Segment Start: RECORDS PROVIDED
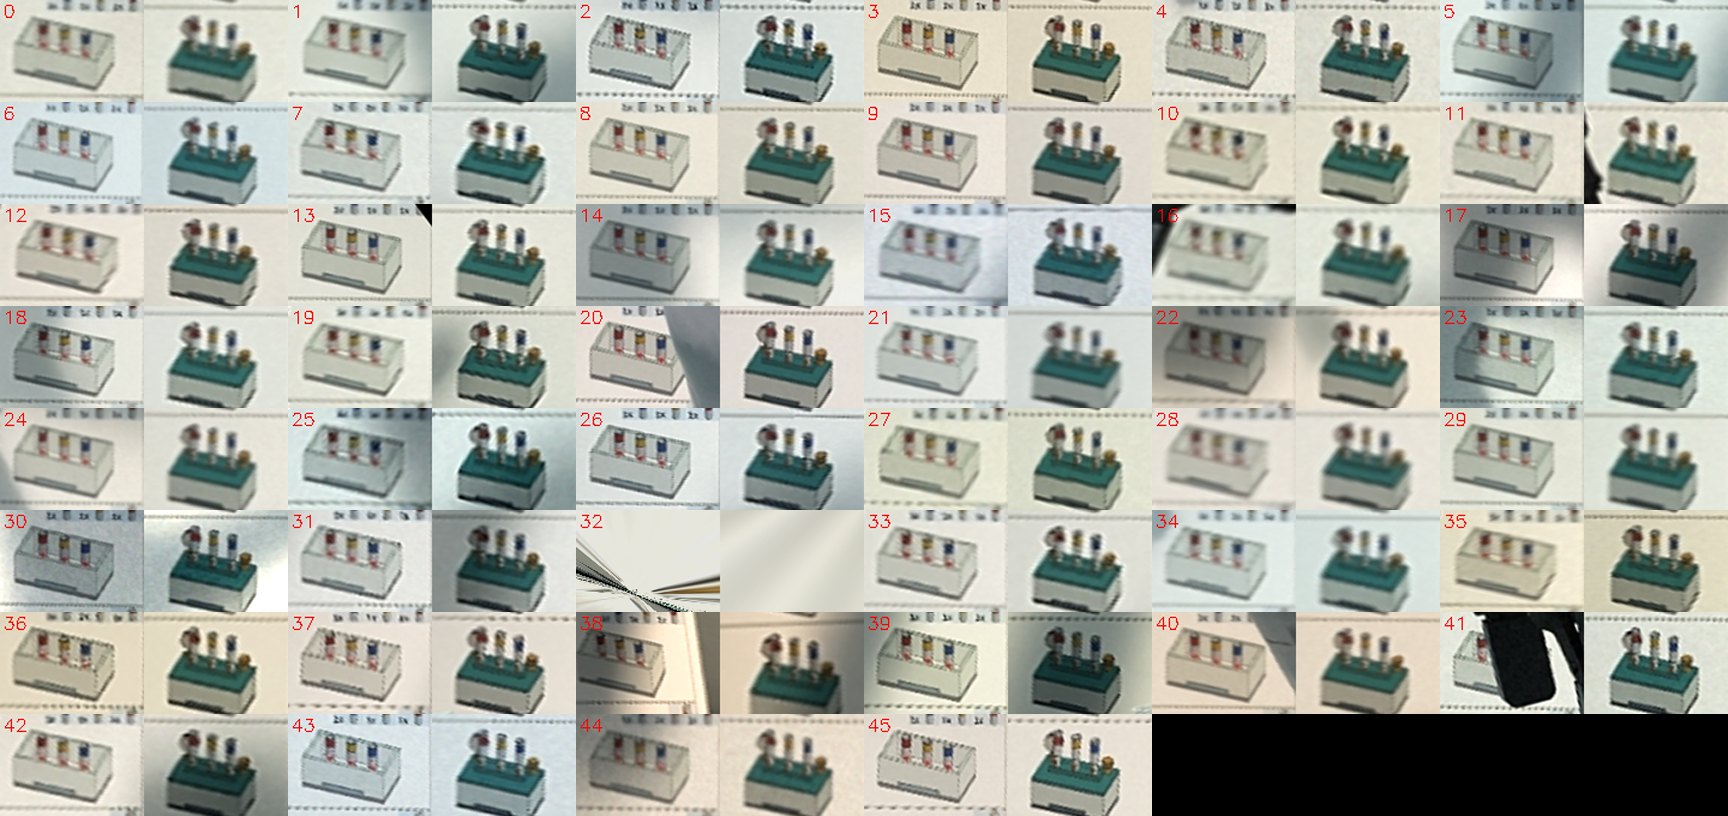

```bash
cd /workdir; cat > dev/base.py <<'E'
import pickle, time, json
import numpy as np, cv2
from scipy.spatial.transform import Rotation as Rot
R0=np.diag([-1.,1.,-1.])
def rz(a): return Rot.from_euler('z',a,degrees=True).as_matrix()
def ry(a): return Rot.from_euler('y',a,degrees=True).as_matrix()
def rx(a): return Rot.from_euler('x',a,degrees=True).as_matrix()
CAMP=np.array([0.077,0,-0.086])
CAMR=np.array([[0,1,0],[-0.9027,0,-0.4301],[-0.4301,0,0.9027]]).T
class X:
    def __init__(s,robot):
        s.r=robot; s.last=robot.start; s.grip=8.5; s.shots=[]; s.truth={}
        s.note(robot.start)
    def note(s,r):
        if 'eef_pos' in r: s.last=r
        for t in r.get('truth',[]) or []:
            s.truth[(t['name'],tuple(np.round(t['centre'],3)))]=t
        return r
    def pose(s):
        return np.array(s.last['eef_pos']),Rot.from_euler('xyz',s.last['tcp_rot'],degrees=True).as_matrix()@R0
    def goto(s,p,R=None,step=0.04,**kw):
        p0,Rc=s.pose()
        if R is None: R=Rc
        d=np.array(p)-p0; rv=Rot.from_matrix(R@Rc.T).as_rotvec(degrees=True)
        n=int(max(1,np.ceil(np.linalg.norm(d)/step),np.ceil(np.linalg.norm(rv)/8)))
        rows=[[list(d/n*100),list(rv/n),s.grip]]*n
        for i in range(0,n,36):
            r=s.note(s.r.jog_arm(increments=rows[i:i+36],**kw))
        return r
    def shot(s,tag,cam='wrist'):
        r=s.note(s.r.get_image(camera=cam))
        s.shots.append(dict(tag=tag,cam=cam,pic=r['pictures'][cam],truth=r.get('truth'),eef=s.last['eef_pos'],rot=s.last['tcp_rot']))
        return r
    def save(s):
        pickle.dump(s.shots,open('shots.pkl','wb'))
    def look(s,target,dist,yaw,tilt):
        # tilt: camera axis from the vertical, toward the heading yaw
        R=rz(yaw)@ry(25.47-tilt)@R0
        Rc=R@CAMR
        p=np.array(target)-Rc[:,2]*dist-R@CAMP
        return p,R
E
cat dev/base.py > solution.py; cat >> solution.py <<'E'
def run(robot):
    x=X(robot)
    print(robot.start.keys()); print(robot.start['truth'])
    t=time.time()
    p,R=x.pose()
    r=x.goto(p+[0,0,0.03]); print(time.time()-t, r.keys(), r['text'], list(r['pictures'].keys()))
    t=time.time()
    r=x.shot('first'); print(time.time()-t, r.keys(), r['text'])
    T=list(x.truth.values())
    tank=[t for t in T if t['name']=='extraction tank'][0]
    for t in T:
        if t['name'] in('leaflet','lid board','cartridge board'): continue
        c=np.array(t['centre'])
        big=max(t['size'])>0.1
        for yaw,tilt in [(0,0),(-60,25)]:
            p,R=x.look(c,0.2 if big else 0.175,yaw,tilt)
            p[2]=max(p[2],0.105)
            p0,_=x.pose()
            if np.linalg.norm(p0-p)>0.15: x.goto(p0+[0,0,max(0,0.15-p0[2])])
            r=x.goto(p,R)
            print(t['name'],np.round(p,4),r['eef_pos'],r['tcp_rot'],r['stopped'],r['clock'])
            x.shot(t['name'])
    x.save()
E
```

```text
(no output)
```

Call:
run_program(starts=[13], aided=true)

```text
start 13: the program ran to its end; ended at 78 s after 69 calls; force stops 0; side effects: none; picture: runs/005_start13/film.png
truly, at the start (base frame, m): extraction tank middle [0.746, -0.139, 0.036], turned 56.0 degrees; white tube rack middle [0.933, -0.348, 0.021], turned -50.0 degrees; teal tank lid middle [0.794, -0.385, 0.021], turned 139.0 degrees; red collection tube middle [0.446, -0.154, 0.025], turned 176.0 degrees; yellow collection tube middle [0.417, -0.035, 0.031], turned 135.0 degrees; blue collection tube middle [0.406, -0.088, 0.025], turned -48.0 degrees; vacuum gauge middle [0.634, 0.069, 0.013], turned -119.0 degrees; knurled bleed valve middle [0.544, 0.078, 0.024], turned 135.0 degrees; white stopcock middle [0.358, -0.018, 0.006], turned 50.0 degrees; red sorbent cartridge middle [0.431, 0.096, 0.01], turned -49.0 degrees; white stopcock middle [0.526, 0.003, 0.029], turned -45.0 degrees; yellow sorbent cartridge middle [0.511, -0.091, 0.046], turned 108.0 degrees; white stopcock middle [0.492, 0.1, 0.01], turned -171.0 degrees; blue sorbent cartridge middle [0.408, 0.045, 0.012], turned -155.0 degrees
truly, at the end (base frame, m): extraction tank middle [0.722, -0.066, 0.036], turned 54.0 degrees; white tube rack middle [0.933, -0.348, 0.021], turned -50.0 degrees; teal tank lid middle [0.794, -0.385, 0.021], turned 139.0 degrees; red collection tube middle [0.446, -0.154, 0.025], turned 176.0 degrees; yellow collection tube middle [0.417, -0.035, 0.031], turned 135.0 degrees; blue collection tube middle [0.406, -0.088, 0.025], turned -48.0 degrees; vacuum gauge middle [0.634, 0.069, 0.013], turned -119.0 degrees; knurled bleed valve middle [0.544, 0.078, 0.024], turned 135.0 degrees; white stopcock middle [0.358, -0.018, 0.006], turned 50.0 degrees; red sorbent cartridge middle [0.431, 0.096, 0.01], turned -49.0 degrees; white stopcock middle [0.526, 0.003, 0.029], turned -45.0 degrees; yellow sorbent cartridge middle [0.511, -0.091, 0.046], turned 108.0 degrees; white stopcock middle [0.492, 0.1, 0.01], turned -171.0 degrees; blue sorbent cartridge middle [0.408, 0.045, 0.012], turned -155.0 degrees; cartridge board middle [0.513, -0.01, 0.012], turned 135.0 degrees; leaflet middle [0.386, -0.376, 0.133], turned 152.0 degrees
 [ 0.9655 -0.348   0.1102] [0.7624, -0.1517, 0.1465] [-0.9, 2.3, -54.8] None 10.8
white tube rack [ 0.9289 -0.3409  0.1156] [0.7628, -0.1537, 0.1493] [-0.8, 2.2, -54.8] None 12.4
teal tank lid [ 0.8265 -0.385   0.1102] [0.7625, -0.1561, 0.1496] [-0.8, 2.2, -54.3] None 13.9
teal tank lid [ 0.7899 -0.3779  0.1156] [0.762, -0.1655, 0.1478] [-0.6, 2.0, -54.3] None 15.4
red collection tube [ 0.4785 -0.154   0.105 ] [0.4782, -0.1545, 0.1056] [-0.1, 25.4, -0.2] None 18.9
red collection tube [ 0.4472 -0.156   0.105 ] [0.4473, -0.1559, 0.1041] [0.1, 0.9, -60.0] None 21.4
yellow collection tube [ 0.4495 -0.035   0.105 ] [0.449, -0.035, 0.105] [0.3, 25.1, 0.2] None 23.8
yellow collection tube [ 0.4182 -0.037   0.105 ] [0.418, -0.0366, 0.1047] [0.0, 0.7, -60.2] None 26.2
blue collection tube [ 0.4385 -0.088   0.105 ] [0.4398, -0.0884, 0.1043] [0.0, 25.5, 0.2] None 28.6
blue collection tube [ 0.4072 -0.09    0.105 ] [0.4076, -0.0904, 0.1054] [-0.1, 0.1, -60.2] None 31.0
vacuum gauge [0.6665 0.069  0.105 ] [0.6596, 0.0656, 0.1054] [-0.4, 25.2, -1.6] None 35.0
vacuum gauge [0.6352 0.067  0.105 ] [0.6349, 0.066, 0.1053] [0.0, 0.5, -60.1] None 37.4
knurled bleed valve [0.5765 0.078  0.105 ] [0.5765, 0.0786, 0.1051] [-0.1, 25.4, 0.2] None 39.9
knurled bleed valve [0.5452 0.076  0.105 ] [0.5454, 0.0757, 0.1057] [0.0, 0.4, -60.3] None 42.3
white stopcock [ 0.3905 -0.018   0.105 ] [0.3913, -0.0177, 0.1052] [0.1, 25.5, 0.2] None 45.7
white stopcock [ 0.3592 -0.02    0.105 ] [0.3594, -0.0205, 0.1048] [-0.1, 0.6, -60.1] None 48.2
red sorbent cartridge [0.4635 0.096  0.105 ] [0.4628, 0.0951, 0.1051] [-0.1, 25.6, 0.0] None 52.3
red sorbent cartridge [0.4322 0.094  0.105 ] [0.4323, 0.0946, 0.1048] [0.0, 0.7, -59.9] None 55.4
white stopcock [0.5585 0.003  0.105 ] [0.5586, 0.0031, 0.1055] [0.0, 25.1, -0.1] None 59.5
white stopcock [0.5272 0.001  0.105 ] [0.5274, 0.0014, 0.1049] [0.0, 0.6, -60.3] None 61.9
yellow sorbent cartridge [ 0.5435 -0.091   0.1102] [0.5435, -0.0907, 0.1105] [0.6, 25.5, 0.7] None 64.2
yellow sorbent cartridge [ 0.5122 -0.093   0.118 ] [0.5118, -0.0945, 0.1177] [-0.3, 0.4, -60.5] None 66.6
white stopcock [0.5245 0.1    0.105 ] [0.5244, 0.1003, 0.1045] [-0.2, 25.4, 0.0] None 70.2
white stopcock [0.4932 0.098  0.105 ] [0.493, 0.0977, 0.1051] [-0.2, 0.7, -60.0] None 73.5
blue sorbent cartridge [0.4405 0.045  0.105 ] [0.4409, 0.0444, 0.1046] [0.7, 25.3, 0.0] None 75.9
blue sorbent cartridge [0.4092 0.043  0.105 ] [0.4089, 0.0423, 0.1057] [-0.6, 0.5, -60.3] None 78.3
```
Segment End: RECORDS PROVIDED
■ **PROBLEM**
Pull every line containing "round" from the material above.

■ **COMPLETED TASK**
            s.truth[(t['name'],tuple(np.round(t['centre'],3)))]=t
            print(t['name'],np.round(p,4),r['eef_pos'],r['tcp_rot'],r['stopped'],r['clock'])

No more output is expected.